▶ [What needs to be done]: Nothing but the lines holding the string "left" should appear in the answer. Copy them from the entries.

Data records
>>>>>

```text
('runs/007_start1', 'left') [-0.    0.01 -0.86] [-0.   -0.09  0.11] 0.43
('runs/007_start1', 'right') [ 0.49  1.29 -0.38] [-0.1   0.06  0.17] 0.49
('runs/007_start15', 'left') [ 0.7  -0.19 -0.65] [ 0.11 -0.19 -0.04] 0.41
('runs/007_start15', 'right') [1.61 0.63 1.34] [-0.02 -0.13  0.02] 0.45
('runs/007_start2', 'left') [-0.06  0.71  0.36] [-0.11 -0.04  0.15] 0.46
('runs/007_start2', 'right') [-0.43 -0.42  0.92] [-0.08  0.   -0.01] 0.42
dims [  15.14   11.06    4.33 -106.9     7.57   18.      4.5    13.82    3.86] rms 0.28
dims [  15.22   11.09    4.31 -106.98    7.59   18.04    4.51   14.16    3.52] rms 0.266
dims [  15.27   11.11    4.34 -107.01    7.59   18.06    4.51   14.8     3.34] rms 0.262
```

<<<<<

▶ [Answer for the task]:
('runs/007_start1', 'left') [-0.    0.01 -0.86] [-0.   -0.09  0.11] 0.43
('runs/007_start15', 'left') [ 0.7  -0.19 -0.65] [ 0.11 -0.19 -0.04] 0.41
('runs/007_start2', 'left') [-0.06  0.71  0.36] [-0.11 -0.04  0.15] 0.46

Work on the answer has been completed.